Disease ontology databases

@Andrawaag removed some identifiers from about a thousand Wikidata entries yesterday (example). I don't think that Disease Ontology or the Monarch Disease Ontology numbers are currently linked in Template:Medical resources (although MeSH ids are). Is this removal likely to cause problems for anyone? WhatamIdoing (talk) 04:40, 11 November 2021 (UTC)

unlikely(although wikidata isn't my strong suit)--Ozzie10aaaa (talk) 13:00, 14 November 2021 (UTC)

Health effects of dairy

We have several Wikipedia articles dairy, dairy product and milk. Only dairy product has a section on health research but it is very small.

Other foods have entire articles dedicated to health effects including Health effects of chocolate, health effects of coffee, health effects of salt and health effects of tea. Is an article on the health effects of dairy justified? Wikipedia does not have much information on this topic but it is well documented in the medical literature, every year they still do studies on this topic for example, [3] although most studies have been observational not randomized controlled trials. Here are some recent reviews on this topic that discuss effects of dairy.

Many older reviews exist [4], [5] etc. Obviously many other sources could be added such as what the dietary recommendations are and what health authorities say. Do you think it is worth me creating an article on this topic? I ask here first for advice otherwise I don't want to create an article and just have it re-directed to the dairy product article. Psychologist Guy (talk) 19:06, 13 November 2021 (UTC)

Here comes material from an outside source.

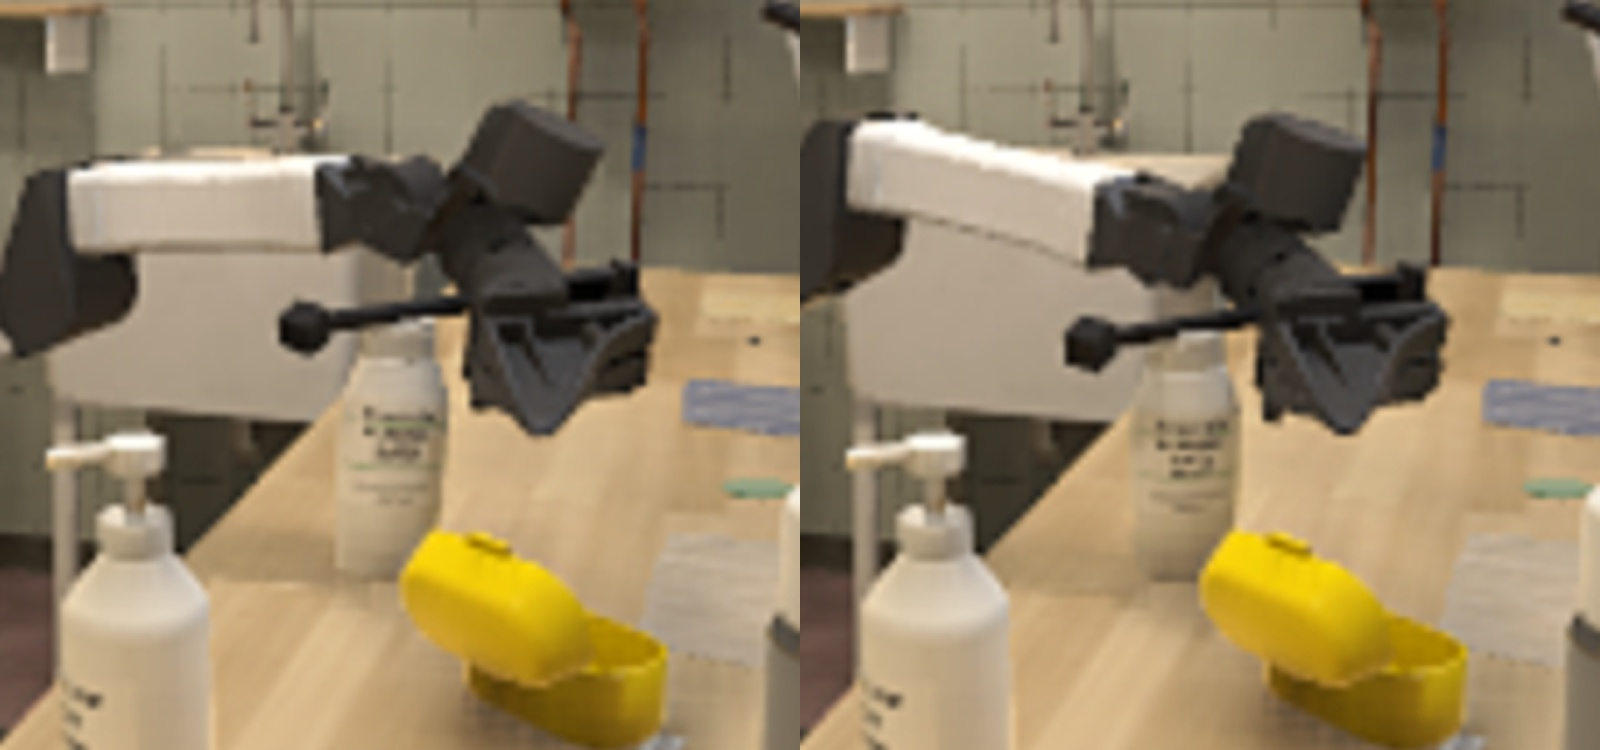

I clicked on one source at random, pmid:32777868 and it wasn't MEDLINE indexed, which is a concern. Sourcing for this major topic would need to be impeccable. My inclination would be to expand the dairy product article and only split out a new article if the health content became unwieldy. Alexbrn (talk) 19:16, 13 November 2021 (UTC)
Yes World J Mens Health seems to be a bogus journal good spot but from what I can see many of the other reviews are good quality. Also some of these reviews are on just milk and others dairy products and some combine them eg. [6] so now that I think about this more, it might not be a good idea to create a new article. The milk article does have a "Nutrition and health" section but no health effects are listed. An alternative is to just expand the dairy product article health section but also expand the milk article. The first umbrella review on milk consumption was published this year [7] in a journal called Nutrition & Metabolism (I searched for this journal on Wikipedia and it is cited over 80 times) but I would ask others here about what they think about some of these sources. BTW there has been a lot of nonsense publicity at least here in the UK about this topic in the last 2 months for example the BBC even picked up on it as did about 50 newspapers [8] they published some study in Sweden claiming full fat dairy reduces CVD risk [9] and the low-carb crowd have celebrated it as some kind of victory but the data was not from controlled trials and was from a biased population sample. Psychologist Guy (talk) 19:44, 13 November 2021 (UTC)
Call me cynical, but I think the topic of associations between common foodstuffs and disease is an irresistible lure to blowhard scientists seeking fame, and to lay press that will lap up their over-cooked conclusions. Which is why I say sourcing must be impeccable. I'd go so far as to say that any claim of substantive health impacts from (e.g.) drinking milk falls into the realm of the WP:EXCEPTIONAL and would need sourcing accordingly. Alexbrn (talk) 19:53, 13 November 2021 (UTC)

I agree with @Psychologist Guy. These are solid sources and should be cited in an article on the health effects of dairy. WP:NPOV is to present the scientific evidence on the association of dairy and health, whether positive or negative. A biased view would be to shy away from these sources just because they contradict the received wisdom of "Got Milk" commercials. --Isabela31 (talk) 00:28, 14 November 2021 (UTC)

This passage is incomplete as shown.